Восторгающие «Пионерскую правду» любовь и уважение к братским китайцам не мешали пацанве травить бурятов. То, что буряты жили в этой степи спокон веков, было их личным и никого не колышащим горем. Бурят было словом ругательным. Синонимом его было слово дундук.
Много лет спустя, студентом ленинградского университета, практикант в журнале «Нева», я с недоверчивым удивлением узнал от завпрозой, покойного Владимира Николаевича Кривцова, писавшего тогда роман о первом российском после в Китае отце Иакинфе Бичурине, что до революции, при изрядной малограмотности в России, мужчины – монголы и буряты были грамотны поголовно и весьма. Мальчиков отдавали на воспитание в дацаны, откуда они возвращались обученными и причастившись восточных мудростей. Это мы им потом дацаны закрыли, лам перешлепали, а прочим ввели кириллицу: Маша мыла раму.
Вот в том же отделе прозы я впервые услышал фамилию Довлатова. Я вообще услышал там много нового и интересного. Например, что Октябрьская революция – ну и что, сделали лучше? Я клацнул от неожиданности своими белыми комсомольскими зубами; что же касается ответа, так это сейчас, двадцать три года спустя, все стали умными и храбрыми.

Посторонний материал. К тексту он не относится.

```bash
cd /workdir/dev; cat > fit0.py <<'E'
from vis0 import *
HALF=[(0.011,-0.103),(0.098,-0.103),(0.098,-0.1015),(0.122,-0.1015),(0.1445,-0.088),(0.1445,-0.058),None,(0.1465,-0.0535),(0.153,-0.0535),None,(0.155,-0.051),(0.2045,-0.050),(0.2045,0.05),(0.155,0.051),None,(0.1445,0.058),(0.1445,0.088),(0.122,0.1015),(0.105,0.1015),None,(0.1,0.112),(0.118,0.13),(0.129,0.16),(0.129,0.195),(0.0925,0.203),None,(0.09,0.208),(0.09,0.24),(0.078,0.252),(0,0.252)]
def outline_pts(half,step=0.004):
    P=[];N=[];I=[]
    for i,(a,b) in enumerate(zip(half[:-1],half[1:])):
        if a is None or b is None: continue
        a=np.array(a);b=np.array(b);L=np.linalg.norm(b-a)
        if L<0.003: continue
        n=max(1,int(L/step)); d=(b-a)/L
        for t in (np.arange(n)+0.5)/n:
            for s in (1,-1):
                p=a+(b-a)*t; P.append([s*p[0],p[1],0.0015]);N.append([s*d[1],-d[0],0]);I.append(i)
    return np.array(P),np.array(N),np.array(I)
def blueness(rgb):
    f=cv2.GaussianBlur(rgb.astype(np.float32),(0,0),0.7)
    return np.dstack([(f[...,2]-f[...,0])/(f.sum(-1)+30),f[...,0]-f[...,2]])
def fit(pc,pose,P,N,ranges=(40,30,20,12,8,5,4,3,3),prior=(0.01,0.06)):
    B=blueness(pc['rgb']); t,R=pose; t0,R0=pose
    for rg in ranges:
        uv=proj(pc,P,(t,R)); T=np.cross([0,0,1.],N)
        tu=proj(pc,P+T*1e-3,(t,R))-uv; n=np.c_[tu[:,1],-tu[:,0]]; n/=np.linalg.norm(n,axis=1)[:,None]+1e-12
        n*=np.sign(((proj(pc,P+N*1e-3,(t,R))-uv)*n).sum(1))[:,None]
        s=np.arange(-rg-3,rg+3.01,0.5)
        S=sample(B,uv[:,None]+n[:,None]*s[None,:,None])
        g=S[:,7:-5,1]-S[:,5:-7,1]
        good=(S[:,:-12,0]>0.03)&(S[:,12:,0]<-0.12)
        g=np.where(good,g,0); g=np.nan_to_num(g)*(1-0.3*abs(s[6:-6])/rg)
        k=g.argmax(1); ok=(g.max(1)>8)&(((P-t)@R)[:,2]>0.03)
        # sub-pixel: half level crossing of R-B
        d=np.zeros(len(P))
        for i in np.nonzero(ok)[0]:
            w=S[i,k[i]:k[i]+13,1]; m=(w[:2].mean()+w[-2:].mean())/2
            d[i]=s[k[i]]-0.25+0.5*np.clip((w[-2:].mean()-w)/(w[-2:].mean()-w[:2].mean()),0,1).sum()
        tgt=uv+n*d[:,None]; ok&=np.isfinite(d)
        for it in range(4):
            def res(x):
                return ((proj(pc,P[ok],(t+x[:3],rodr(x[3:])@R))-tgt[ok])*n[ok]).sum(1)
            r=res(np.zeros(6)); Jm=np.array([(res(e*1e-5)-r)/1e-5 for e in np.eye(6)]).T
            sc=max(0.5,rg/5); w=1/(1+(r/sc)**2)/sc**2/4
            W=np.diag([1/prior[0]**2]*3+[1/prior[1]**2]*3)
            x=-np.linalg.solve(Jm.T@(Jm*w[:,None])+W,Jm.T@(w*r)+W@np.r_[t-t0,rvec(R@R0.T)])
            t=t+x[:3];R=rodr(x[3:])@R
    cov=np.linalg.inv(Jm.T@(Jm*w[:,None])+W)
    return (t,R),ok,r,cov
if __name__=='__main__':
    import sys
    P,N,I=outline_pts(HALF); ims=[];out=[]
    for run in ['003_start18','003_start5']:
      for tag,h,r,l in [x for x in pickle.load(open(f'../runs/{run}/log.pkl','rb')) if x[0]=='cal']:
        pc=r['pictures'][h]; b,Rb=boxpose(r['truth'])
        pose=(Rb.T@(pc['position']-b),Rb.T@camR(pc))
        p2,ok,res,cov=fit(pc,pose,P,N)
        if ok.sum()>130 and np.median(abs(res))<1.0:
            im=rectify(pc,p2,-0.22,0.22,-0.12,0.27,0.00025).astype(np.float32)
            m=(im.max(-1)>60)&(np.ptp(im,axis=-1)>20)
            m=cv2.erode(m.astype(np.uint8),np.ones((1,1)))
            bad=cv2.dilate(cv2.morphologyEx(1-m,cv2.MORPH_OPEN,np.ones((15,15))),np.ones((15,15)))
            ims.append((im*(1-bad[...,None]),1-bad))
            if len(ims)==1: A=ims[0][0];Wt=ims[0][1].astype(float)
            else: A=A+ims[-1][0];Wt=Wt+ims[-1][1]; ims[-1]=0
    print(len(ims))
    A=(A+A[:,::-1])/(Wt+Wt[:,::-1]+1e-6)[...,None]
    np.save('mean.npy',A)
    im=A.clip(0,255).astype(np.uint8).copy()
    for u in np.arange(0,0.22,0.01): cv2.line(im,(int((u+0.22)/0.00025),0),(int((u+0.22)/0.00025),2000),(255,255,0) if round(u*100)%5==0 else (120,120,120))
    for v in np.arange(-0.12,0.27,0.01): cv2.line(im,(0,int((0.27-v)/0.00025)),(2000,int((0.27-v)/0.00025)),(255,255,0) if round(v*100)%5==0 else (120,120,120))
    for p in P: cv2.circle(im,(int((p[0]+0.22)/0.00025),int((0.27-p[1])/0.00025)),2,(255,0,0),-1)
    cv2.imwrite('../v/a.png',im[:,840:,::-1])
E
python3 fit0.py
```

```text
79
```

За эти двадцать три года задавший мне этот вопрос с ехиднейшей и ласковой улыбкой Самуил Аронович Лурье, старший (и тогда единственный) редактор отдела, ах Джон, а ты совсем не изменился. Неизменно – худ, лыс, сутул, узкоплеч и очкаст: гуманитар-интеллигент, разве что зав в том же отделе. Нужно было пережить застой, перестройку, распад, полдюжины главных и ответсекров, непотопляемо пройти скандалы и суды, сдать роскошные покои фирмам нуворишей и ужаться в боковые комнатки, обнищать и уменьшить формат на скверной бумаге, чтоб открылось: что сутулость скрадывает высокий рост, из растянутых рукавов свитера торчат ширококостные волосатые запястья, в объятии Саша Лурье жилист и тверд на ощупь, и хорошо познается в способности твердо принимать любое количество спиртного, отличаясь изящнейшим умением по мере возлияния интимно изливать гадости тому, кто платит за выпивку. Учитывая должность и реноме лучшего ленинградского критика, поставить ему хотели многие. Справедливость требует отметить, что из этих многих у очень малых доставало умственных способностей вычленить суть витиевато-иронических фраз, которые с тонкой ухмылкой накручивает им на уши поимый собеседник.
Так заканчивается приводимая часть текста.